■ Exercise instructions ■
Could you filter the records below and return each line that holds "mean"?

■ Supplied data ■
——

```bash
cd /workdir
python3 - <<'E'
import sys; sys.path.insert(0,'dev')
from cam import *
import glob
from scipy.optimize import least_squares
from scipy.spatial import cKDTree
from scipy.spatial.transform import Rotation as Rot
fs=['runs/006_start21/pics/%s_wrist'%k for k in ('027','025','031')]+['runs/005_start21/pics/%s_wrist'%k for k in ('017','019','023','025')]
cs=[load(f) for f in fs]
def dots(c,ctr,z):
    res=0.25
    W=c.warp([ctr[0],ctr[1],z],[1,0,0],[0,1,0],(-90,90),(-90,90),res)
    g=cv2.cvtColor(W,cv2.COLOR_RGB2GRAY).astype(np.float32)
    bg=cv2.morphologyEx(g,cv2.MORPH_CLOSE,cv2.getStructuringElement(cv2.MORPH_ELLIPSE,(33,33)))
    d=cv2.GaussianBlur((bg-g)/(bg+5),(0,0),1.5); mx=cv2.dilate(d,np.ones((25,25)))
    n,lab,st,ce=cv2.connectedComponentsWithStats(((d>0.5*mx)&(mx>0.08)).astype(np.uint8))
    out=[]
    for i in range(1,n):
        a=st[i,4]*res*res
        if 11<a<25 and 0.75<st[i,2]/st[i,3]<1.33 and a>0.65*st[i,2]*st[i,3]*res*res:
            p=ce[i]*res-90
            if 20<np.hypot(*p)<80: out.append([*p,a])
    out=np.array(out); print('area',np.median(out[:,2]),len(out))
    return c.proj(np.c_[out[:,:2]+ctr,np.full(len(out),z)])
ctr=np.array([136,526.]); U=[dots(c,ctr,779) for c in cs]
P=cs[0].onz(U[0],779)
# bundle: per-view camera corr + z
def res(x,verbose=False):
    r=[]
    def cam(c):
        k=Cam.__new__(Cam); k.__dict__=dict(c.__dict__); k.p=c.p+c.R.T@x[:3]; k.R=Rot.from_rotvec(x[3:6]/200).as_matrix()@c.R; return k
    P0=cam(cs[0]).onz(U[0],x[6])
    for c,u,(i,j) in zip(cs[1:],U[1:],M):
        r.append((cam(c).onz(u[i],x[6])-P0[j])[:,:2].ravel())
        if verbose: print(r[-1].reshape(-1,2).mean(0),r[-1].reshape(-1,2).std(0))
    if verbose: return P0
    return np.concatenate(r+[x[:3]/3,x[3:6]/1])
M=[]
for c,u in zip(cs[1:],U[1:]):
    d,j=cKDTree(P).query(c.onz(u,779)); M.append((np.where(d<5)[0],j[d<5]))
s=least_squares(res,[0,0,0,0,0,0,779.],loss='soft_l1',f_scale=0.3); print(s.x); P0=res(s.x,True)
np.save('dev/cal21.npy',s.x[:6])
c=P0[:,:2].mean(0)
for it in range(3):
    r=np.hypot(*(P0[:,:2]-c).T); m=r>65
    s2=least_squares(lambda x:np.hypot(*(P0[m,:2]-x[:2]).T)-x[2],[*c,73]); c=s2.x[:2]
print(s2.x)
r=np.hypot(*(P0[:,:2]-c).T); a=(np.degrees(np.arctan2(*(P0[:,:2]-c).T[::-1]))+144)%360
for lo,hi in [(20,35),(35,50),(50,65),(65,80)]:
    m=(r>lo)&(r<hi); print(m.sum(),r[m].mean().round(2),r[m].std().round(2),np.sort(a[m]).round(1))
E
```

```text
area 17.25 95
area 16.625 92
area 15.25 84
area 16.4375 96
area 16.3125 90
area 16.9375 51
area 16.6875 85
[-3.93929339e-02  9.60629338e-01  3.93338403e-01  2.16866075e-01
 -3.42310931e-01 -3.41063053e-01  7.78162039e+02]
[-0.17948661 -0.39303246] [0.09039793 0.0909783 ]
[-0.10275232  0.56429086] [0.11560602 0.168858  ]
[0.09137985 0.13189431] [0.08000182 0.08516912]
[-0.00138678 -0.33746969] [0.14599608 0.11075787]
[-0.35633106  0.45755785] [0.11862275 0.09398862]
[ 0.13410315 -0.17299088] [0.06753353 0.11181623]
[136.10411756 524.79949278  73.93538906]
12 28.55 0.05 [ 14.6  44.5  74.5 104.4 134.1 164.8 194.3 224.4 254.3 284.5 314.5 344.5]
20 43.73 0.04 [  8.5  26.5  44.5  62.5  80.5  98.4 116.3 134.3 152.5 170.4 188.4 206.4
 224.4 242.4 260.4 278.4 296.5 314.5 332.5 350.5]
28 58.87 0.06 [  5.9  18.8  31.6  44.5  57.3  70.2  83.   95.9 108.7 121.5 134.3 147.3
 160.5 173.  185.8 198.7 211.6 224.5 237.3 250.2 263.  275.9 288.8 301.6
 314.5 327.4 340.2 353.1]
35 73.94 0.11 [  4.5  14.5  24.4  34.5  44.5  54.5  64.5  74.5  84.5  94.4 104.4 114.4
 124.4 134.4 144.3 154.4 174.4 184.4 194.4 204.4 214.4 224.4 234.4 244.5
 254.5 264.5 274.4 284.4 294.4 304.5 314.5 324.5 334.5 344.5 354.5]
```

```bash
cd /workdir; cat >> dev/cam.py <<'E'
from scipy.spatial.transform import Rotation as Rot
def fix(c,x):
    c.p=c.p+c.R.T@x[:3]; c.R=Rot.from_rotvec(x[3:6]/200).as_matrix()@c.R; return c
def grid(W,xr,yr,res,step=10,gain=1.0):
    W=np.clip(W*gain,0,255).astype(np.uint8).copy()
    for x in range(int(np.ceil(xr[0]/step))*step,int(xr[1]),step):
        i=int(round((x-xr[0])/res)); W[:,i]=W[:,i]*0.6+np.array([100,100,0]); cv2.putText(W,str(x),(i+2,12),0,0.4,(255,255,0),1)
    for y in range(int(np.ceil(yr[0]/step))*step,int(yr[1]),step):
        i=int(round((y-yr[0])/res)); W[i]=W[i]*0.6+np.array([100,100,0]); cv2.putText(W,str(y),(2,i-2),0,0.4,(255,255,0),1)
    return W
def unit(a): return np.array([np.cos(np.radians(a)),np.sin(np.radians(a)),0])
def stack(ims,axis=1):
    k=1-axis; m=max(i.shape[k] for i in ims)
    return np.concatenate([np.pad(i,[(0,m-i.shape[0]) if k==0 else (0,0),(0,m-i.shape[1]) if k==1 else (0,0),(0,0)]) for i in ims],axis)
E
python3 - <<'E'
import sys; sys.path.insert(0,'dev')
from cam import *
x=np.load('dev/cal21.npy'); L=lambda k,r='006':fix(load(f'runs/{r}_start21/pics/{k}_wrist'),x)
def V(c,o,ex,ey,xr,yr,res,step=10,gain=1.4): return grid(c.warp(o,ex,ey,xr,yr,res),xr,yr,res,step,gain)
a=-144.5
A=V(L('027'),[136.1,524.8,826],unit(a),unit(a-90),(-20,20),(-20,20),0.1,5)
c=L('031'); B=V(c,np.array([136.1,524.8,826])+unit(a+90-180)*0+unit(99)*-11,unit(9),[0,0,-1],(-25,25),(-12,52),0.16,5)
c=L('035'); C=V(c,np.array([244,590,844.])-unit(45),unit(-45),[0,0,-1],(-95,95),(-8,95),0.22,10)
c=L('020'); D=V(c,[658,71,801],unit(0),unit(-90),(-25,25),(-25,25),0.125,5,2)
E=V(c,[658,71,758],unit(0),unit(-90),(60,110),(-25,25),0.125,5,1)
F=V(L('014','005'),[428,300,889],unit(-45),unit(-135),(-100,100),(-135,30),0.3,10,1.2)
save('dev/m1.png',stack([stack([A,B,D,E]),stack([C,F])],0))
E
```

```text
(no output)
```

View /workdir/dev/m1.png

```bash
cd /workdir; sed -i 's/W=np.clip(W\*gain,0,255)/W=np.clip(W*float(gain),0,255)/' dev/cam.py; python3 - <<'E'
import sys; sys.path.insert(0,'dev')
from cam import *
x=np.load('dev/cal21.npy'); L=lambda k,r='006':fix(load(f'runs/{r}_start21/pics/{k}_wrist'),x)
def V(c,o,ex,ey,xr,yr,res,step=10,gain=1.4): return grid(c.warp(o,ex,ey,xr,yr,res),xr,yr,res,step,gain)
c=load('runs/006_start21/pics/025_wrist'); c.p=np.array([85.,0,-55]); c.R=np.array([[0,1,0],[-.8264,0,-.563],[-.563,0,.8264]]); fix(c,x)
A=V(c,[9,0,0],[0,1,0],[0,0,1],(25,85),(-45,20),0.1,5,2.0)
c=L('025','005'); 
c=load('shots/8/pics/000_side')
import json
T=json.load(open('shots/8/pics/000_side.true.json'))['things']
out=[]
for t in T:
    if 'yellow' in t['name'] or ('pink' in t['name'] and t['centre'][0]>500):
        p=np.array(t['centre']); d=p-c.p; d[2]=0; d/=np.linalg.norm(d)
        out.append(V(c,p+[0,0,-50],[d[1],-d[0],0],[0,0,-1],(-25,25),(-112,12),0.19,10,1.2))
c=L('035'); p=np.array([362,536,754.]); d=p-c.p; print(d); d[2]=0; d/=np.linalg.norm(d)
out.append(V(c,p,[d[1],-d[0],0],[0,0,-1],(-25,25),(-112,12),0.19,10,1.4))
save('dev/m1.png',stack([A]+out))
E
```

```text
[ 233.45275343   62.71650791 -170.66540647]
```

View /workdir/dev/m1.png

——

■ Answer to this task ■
        if verbose: print(r[-1].reshape(-1,2).mean(0),r[-1].reshape(-1,2).std(0))
c=P0[:,:2].mean(0)
    m=(r>lo)&(r<hi); print(m.sum(),r[m].mean().round(2),r[m].std().round(2),np.sort(a[m]).round(1))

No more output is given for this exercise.